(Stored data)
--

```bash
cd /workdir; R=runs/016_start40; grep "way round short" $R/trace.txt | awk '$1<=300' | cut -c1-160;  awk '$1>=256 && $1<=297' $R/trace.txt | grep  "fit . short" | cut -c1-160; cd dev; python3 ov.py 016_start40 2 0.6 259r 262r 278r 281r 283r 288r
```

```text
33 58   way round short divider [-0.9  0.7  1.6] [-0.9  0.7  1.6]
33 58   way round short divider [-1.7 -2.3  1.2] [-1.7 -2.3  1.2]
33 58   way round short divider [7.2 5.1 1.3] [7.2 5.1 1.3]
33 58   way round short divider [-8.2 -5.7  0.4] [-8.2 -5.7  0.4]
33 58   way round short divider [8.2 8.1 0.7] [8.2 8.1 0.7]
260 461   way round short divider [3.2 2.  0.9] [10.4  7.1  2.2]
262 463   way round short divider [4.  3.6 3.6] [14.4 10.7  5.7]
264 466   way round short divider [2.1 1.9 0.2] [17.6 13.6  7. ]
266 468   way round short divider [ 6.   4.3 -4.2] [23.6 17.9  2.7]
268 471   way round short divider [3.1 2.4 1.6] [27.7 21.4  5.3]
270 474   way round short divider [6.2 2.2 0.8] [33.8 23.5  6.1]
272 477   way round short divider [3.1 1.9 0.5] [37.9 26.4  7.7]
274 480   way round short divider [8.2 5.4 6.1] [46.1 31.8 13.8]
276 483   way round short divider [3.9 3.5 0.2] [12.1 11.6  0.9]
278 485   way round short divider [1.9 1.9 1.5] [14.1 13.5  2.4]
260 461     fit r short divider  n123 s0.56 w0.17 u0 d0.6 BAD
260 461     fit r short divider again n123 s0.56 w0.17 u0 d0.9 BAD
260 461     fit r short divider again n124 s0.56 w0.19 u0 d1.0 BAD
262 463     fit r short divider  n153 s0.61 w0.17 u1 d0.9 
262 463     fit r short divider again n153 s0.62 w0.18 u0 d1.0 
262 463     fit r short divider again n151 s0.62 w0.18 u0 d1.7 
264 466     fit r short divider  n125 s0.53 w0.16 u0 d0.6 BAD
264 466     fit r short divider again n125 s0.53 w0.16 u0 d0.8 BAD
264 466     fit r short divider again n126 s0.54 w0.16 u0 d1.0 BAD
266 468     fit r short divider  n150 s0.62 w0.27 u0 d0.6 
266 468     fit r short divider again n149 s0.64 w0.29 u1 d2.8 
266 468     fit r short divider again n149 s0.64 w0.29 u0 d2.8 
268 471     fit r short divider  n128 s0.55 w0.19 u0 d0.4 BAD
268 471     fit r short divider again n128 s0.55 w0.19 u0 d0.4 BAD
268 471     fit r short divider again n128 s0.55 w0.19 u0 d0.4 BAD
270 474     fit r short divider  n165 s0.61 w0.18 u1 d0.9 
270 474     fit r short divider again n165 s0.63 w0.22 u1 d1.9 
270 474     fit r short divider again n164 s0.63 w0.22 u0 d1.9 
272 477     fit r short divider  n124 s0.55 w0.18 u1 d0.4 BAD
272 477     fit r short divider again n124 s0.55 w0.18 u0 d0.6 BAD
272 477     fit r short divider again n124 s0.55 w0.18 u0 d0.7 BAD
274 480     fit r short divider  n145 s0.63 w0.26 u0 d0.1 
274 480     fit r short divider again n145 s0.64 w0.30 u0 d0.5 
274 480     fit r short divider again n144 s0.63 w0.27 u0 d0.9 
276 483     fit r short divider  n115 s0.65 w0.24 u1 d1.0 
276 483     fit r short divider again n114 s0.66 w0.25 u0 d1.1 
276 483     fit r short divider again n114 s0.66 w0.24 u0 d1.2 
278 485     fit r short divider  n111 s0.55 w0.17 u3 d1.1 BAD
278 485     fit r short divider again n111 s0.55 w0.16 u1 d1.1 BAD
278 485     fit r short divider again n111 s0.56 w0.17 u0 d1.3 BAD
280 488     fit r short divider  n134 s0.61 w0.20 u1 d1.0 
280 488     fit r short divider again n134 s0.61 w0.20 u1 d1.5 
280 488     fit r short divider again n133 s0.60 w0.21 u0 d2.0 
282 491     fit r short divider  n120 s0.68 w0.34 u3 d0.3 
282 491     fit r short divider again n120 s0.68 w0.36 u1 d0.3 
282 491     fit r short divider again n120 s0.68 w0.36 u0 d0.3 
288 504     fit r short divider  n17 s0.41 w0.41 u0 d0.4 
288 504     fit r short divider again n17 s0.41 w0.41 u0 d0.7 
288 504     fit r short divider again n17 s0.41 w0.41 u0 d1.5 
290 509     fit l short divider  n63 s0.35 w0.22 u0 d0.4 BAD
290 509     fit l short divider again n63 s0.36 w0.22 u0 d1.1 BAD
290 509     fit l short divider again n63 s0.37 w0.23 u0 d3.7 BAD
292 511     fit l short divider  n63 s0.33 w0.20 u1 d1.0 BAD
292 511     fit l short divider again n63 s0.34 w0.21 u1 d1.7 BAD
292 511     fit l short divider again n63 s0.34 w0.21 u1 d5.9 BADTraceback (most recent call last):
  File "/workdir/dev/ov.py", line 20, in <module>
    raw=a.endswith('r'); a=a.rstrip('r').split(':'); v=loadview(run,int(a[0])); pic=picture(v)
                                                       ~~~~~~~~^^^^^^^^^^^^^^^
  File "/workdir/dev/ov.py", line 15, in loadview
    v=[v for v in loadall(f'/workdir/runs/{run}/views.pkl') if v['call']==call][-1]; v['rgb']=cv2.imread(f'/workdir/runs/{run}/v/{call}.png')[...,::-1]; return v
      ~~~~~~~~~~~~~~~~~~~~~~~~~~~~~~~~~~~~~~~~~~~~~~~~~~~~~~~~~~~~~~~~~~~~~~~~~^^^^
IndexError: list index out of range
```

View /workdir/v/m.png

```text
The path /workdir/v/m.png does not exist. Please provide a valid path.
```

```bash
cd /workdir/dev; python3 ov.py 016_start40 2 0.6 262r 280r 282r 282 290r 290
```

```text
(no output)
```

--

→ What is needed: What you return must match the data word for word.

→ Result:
```bash
cd /workdir; R=runs/016_start40; grep "way round short" $R/trace.txt | awk '$1<=300' | cut -c1-160;  awk '$1>=256 && $1<=297' $R/trace.txt | grep  "fit . short" | cut -c1-160; cd dev; python3 ov.py 016_start40 2 0.6 259r 262r 278r 281r 283r 288r
```

```text
33 58   way round short divider [-0.9  0.7  1.6] [-0.9  0.7  1.6]
33 58   way round short divider [-1.7 -2.3  1.2] [-1.7 -2.3  1.2]
33 58   way round short divider [7.2 5.1 1.3] [7.2 5.1 1.3]
33 58   way round short divider [-8.2 -5.7  0.4] [-8.2 -5.7  0.4]
33 58   way round short divider [8.2 8.1 0.7] [8.2 8.1 0.7]
260 461   way round short divider [3.2 2.  0.9] [10.4  7.1  2.2]
262 463   way round short divider [4.  3.6 3.6] [14.4 10.7  5.7]
264 466   way round short divider [2.1 1.9 0.2] [17.6 13.6  7. ]
266 468   way round short divider [ 6.   4.3 -4.2] [23.6 17.9  2.7]
268 471   way round short divider [3.1 2.4 1.6] [27.7 21.4  5.3]
270 474   way round short divider [6.2 2.2 0.8] [33.8 23.5  6.1]
272 477   way round short divider [3.1 1.9 0.5] [37.9 26.4  7.7]
274 480   way round short divider [8.2 5.4 6.1] [46.1 31.8 13.8]
276 483   way round short divider [3.9 3.5 0.2] [12.1 11.6  0.9]
278 485   way round short divider [1.9 1.9 1.5] [14.1 13.5  2.4]
260 461     fit r short divider  n123 s0.56 w0.17 u0 d0.6 BAD
260 461     fit r short divider again n123 s0.56 w0.17 u0 d0.9 BAD
260 461     fit r short divider again n124 s0.56 w0.19 u0 d1.0 BAD
262 463     fit r short divider  n153 s0.61 w0.17 u1 d0.9 
262 463     fit r short divider again n153 s0.62 w0.18 u0 d1.0 
262 463     fit r short divider again n151 s0.62 w0.18 u0 d1.7 
264 466     fit r short divider  n125 s0.53 w0.16 u0 d0.6 BAD
264 466     fit r short divider again n125 s0.53 w0.16 u0 d0.8 BAD
264 466     fit r short divider again n126 s0.54 w0.16 u0 d1.0 BAD
266 468     fit r short divider  n150 s0.62 w0.27 u0 d0.6 
266 468     fit r short divider again n149 s0.64 w0.29 u1 d2.8 
266 468     fit r short divider again n149 s0.64 w0.29 u0 d2.8 
268 471     fit r short divider  n128 s0.55 w0.19 u0 d0.4 BAD
268 471     fit r short divider again n128 s0.55 w0.19 u0 d0.4 BAD
268 471     fit r short divider again n128 s0.55 w0.19 u0 d0.4 BAD
270 474     fit r short divider  n165 s0.61 w0.18 u1 d0.9 
270 474     fit r short divider again n165 s0.63 w0.22 u1 d1.9 
270 474     fit r short divider again n164 s0.63 w0.22 u0 d1.9 
272 477     fit r short divider  n124 s0.55 w0.18 u1 d0.4 BAD
272 477     fit r short divider again n124 s0.55 w0.18 u0 d0.6 BAD
272 477     fit r short divider again n124 s0.55 w0.18 u0 d0.7 BAD
274 480     fit r short divider  n145 s0.63 w0.26 u0 d0.1 
274 480     fit r short divider again n145 s0.64 w0.30 u0 d0.5 
274 480     fit r short divider again n144 s0.63 w0.27 u0 d0.9 
276 483     fit r short divider  n115 s0.65 w0.24 u1 d1.0 
276 483     fit r short divider again n114 s0.66 w0.25 u0 d1.1 
276 483     fit r short divider again n114 s0.66 w0.24 u0 d1.2 
278 485     fit r short divider  n111 s0.55 w0.17 u3 d1.1 BAD
278 485     fit r short divider again n111 s0.55 w0.16 u1 d1.1 BAD
278 485     fit r short divider again n111 s0.56 w0.17 u0 d1.3 BAD
280 488     fit r short divider  n134 s0.61 w0.20 u1 d1.0 
280 488     fit r short divider again n134 s0.61 w0.20 u1 d1.5 
280 488     fit r short divider again n133 s0.60 w0.21 u0 d2.0 
282 491     fit r short divider  n120 s0.68 w0.34 u3 d0.3 
282 491     fit r short divider again n120 s0.68 w0.36 u1 d0.3 
282 491     fit r short divider again n120 s0.68 w0.36 u0 d0.3 
288 504     fit r short divider  n17 s0.41 w0.41 u0 d0.4 
288 504     fit r short divider again n17 s0.41 w0.41 u0 d0.7 
288 504     fit r short divider again n17 s0.41 w0.41 u0 d1.5 
290 509     fit l short divider  n63 s0.35 w0.22 u0 d0.4 BAD
290 509     fit l short divider again n63 s0.36 w0.22 u0 d1.1 BAD
290 509     fit l short divider again n63 s0.37 w0.23 u0 d3.7 BAD
292 511     fit l short divider  n63 s0.33 w0.20 u1 d1.0 BAD
292 511     fit l short divider again n63 s0.34 w0.21 u1 d1.7 BAD
292 511     fit l short divider again n63 s0.34 w0.21 u1 d5.9 BADTraceback (most recent call last):
  File "/workdir/dev/ov.py", line 20, in <module>
    raw=a.endswith('r'); a=a.rstrip('r').split(':'); v=loadview(run,int(a[0])); pic=picture(v)
                                                       ~~~~~~~~^^^^^^^^^^^^^^^
  File "/workdir/dev/ov.py", line 15, in loadview
    v=[v for v in loadall(f'/workdir/runs/{run}/views.pkl') if v['call']==call][-1]; v['rgb']=cv2.imread(f'/workdir/runs/{run}/v/{call}.png')[...,::-1]; return v
      ~~~~~~~~~~~~~~~~~~~~~~~~~~~~~~~~~~~~~~~~~~~~~~~~~~~~~~~~~~~~~~~~~~~~~~~~~^^^^
IndexError: list index out of range
```

View /workdir/v/m.png

```text
The path /workdir/v/m.png does not exist. Please provide a valid path.
```

```bash
cd /workdir/dev; python3 ov.py 016_start40 2 0.6 262r 280r 282r 282 290r 290
```

```text
(no output)
```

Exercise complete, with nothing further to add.